Le Tribunal des activités économiques de Paris a rendu un jugement le 18 décembre 2025 dans une affaire complexe de transport maritime de parfums. Un commissionnaire de transport avait confié à un voiturier l’acheminement d’un container, lequel a été dérobé à deux reprises sur le terre-plein d’un dépositaire. La question de droit portait sur l’engagement de la responsabilité du commissionnaire et l’application des plafonds d’indemnisation en l’absence de faute inexcusable du transporteur. La solution retient la responsabilité du commissionnaire mais refuse le déplafonnement de l’indemnité, limitant la réparation au plafond contractuel.
I. La responsabilité du commissionnaire engagée mais limitée par l’absence de faute inexcusable
Le tribunal rappelle que le commissionnaire de transport est garant de la perte des marchandises confiées à son substitué. La qualité de commissionnaire de la société Active Freight Management n’étant pas contestée, sa responsabilité est engagée pour les deux vols successifs. Cette solution est classique et conforme à l’article L.132-5 du code de commerce qui institue une présomption de responsabilité.
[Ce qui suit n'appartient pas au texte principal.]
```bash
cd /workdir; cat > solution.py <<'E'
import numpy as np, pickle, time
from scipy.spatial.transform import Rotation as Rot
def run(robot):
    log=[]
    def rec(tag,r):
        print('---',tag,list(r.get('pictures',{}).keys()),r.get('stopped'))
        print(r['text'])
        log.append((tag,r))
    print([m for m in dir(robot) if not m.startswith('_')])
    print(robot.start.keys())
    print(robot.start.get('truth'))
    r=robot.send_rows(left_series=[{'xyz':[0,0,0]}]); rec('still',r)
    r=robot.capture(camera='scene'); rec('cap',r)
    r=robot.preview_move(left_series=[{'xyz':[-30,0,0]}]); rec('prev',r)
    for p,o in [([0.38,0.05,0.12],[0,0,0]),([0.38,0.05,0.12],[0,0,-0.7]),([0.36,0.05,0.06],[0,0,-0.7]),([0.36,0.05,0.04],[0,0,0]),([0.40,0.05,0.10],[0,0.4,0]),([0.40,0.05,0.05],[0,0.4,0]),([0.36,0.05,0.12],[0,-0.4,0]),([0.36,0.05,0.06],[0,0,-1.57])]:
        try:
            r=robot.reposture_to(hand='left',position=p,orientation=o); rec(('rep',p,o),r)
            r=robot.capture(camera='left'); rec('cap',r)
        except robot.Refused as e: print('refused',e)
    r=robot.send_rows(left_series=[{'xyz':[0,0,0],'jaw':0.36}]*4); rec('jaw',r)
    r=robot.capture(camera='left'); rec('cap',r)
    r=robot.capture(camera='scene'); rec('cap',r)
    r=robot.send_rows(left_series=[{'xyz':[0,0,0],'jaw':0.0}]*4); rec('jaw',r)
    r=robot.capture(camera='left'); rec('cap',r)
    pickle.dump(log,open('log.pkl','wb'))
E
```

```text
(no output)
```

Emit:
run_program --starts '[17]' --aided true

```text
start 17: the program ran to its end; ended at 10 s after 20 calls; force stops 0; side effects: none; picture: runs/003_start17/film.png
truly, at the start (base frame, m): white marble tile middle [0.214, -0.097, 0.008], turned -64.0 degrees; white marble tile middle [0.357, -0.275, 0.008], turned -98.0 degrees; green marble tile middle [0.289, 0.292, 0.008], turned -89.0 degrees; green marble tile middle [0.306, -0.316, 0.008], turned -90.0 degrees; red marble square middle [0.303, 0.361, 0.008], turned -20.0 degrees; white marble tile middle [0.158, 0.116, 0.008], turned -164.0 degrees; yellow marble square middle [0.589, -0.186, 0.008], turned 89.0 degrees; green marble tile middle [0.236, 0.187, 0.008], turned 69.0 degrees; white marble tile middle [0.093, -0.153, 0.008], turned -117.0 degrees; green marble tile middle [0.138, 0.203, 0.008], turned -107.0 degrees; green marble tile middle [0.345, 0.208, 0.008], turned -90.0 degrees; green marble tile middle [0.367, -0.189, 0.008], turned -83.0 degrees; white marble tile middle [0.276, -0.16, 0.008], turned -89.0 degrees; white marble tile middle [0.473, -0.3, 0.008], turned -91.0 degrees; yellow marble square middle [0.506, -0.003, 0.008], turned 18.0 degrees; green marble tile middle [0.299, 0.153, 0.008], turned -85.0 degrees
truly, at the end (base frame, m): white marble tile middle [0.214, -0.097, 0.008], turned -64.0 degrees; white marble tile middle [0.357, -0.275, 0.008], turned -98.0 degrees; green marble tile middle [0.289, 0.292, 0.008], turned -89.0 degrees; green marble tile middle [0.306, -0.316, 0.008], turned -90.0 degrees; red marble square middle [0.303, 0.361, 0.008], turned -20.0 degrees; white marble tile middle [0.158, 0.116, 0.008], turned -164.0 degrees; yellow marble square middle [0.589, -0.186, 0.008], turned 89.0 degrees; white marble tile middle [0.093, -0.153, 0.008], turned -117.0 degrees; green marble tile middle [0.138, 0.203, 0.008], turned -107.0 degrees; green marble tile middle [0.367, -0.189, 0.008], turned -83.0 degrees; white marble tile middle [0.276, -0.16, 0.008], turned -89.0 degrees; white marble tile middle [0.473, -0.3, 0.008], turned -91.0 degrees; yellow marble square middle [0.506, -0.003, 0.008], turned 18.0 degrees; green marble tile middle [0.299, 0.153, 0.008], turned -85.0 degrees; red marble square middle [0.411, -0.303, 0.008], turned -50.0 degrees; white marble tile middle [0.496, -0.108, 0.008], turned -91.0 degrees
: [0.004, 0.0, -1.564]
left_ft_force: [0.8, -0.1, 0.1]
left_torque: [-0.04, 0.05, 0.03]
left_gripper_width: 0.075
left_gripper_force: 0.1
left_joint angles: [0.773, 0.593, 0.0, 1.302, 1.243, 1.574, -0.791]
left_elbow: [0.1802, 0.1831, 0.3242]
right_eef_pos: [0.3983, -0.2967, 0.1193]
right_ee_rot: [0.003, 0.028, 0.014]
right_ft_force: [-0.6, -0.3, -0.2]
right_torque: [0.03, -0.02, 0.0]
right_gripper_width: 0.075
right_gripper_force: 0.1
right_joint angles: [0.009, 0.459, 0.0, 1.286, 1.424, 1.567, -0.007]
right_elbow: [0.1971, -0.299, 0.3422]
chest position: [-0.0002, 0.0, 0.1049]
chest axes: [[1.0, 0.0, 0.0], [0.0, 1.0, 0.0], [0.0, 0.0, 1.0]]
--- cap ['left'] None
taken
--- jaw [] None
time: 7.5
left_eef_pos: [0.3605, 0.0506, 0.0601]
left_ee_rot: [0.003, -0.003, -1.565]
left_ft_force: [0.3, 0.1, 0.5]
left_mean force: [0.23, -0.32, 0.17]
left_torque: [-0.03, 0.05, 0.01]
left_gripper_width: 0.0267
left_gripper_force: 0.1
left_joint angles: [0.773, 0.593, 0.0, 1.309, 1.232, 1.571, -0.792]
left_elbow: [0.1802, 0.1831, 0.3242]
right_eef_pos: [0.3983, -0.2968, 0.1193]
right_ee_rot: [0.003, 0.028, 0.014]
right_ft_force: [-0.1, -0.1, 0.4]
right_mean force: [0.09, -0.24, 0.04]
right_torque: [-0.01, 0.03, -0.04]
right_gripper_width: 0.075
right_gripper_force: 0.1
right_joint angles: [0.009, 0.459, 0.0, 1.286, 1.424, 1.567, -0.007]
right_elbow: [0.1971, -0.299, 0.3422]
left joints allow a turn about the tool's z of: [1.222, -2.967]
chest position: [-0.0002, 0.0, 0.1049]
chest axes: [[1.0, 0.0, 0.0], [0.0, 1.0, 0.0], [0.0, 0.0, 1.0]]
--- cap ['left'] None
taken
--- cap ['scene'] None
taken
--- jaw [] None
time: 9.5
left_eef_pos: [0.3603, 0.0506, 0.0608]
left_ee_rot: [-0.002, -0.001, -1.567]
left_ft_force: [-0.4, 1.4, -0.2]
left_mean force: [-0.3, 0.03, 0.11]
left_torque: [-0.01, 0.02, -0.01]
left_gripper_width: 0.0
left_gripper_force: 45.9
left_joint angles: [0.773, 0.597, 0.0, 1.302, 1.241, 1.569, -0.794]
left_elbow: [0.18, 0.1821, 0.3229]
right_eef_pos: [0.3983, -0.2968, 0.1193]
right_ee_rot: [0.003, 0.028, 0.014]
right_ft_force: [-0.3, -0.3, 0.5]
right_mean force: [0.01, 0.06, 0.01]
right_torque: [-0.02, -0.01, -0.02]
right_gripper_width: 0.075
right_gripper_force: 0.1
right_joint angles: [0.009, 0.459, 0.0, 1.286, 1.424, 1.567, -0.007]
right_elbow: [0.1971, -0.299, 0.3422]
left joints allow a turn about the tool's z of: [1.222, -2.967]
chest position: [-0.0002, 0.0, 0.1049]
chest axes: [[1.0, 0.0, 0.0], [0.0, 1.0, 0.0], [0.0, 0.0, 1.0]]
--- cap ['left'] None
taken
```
Cependant, le juge écarte la qualification de faute inexcusable invoquée par les assureurs pour déplafonner l’indemnité. Il retient que les éléments soulevés « n’établissent pas le critère d’intentionnalité » (Point 3) et qualifie la faute de simple négligence. Cette appréciation stricte de la faute inexcusable s’inscrit dans une jurisprudence exigeante, protégeant le système de plafonnement légal.
En conséquence, le tribunal applique le plafond de l’article 22.1 du contrat-type, fixant l’indemnité à 23 379,93 euros. Cette solution a une portée pratique importante car elle rappelle que le simple défaut de surveillance ne suffit pas à caractériser une faute inexcusable, même en présence de marchandises de valeur.
II. Les recours en garantie limités par l’absence de contrat et de faute démontrée
Le tribunal rejette l’appel en garantie dirigé contre la société Bolloré Logistics, dont la prestation se limitait à l’empotage. Il constate que « les allégations de fautes commises par BOLLORÉ en l’absence de retour du container à son entrepôt sont dénuées de fondement » (Point 4). Cette solution confirme que le donneur d’ordre ne peut étendre la responsabilité d’un prestataire au-delà de sa mission contractuelle.
S’agissant de la société Logistic Containers Services, le juge écarte toute responsabilité contractuelle ou délictuelle. Il relève que le voiturier « a déposé le container litigieux sur le terrain appartenant à LCS sans demander d’autorisation » (Point 5), excluant ainsi l’existence d’un contrat de dépôt. Cette solution a une valeur pédagogique car elle rappelle qu’un simple stationnement sur un terrain ne crée pas de lien contractuel.
Enfin, le tribunal condamne l’assureur du voiturier à garantir partiellement le commissionnaire, appliquant la clause de la police limitant l’indemnisation à 70% en cas de stationnement non sécurisé. La portée de cette décision est de rappeler que l’action directe du tiers lésé est limitée par les plafonds et franchises contractuels de la police d’assurance.